Сюзанна подливает мне вина, садится на свое место и поворачивается ко мне всем телом.

– А к какой отрасли гуманитарных знаний должно относиться, с вашей точки зрения, сравнительное виноведение? К исторической науке? – спрашивает господин Аухаймер.

– В том числе, – отвечаю я. – Мы все живем в системах, которые изобретены не нами, они для нас чужие. Они чужие нам и чуждые потому, что в какой-то момент мы замечаем, что рано или поздно вина системы переходит на нас самих. Фашистская система порождает вину за фашизм, коммунистическая система порождает вину за коммунизм, капиталистическая система порождает вину за капитализм.

– Ах вот оно что! – восклицает господин Аухаймер. – Теперь я понял, что вы имеете в виду! Вы полагаете, что чувство вины возникает тогда, когда люди меняют системы?

– Нет, до этого в большинстве случаев дело не доходит, – говорю я как последний зануда, стремящийся к бессмысленной точности. – Это так же, как с любовью! Я имею в виду обычную вину систем, которая медленно прорастает в нас, пока мы живем себе в этих системах, полагая, что ни в чем не виноваты. Все политические системы хотят одного и того же – они хотят избавить мир от страданий и бед. Именно поэтому их нельзя считать политическими системами, это не политические системы, а сплошные фантазии, понимаете? Потому что нельзя хотеть на самом деле избавить мир от страданий!

– Ну а куда у вас опять подевалась вина? – спрашивает Аухаймер.

– Чувство вины возникает оттого, – говорю я, – что мы все это в принципе прекрасно знаем, но все равно бросаемся за тем, кто нам пообещает жизнь без страданий и бед.

– Ах вот оно что! – восклицает фрау Дорнзайф. – Вот что вы, оказывается, имеете в виду!

Тут все принялись вразнобой вспоминать, во что они когда-то верили и в чем обманулись и как они от этого стали все виноватыми.
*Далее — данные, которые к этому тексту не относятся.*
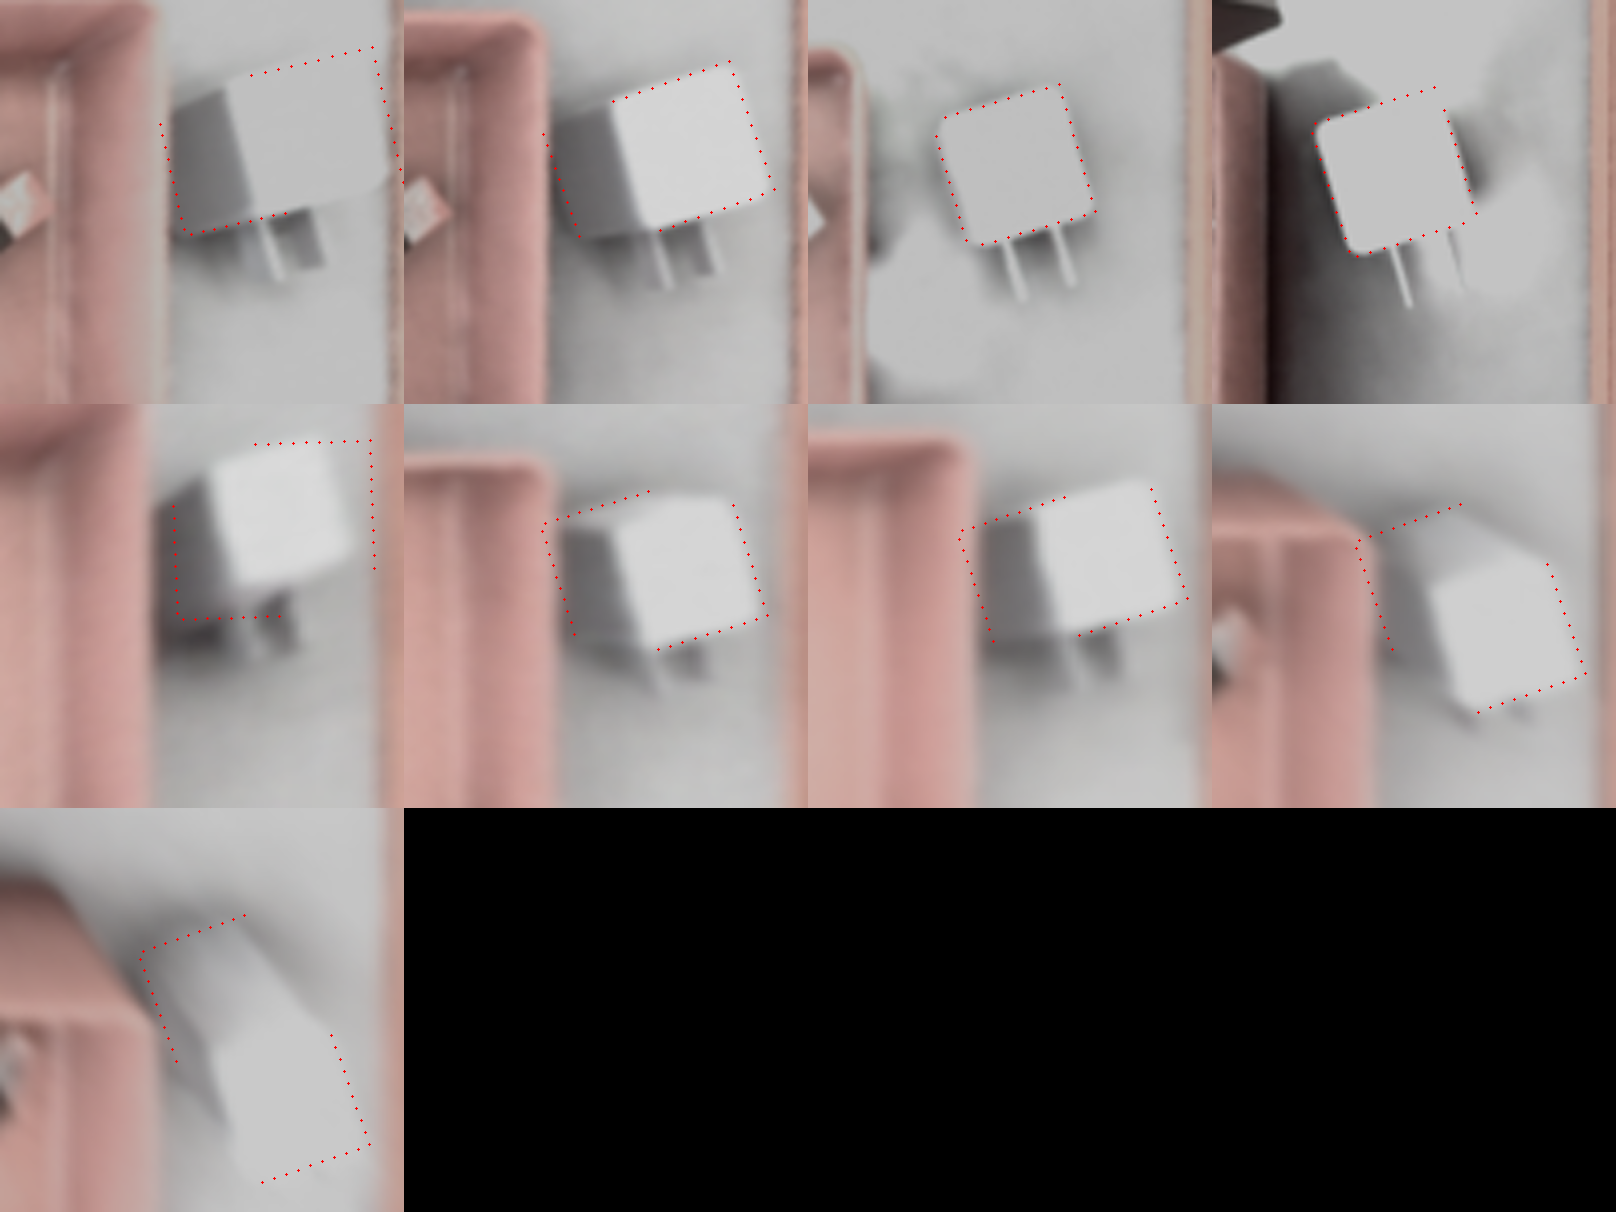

Химмельсбах говорит о том, как он раньше верил в матерей, отцов и учителей, фрау Балькхаузен говорит о своей улетучившейся вере в университеты, больницы и суды, фрау Дорнзайф о том, как она верит в молодежь и мужчин. Интересно, что скажет по поводу вины Сюзанна? Но она молчит. У меня такое ощущение, что Сюзанна с большим удовольствием отправила бы своих гостей по домам, потому что ей уже не хочется продолжать в их компании этот волнующий вечер. Потом она приносит из кухни еще две бутылки, я открываю вино и разливаю по бокалам. Фрау Балькхаузен и фрау Дорнзайф, судя по всему (если я не ошибаюсь), пребывают в уверенности, что они совершили открытие века. Наконец-то они узнали, что в жизни Сюзанны наличествует мужчина. Мы с Сюзанной ведем свою партию как по нотам, хотя оба не знаем, чем закончится эта игра, а может быть, и не игра, и как мы будем относиться ко всему этому завтра, – вздохнем тяжело или вместе похихикаем над нашей старой пьесой, которую мы так ловко разыграли. Фрау Балькхаузен робко спрашивает меня, чем я занимаюсь. От ее вопроса у меня слегка портится настроение, потому что я вспоминаю о том, что и на сегодняшний вечер я не выдал бы себе разрешения и потому продолжаю жить несанкционированной жизнью. Быстро справившись с собственным раздражением, я говорю ей с важностью подвыпившего дурака, что, мол, заведую Институтом освежения померкнувшей памяти и формирования ярких событий.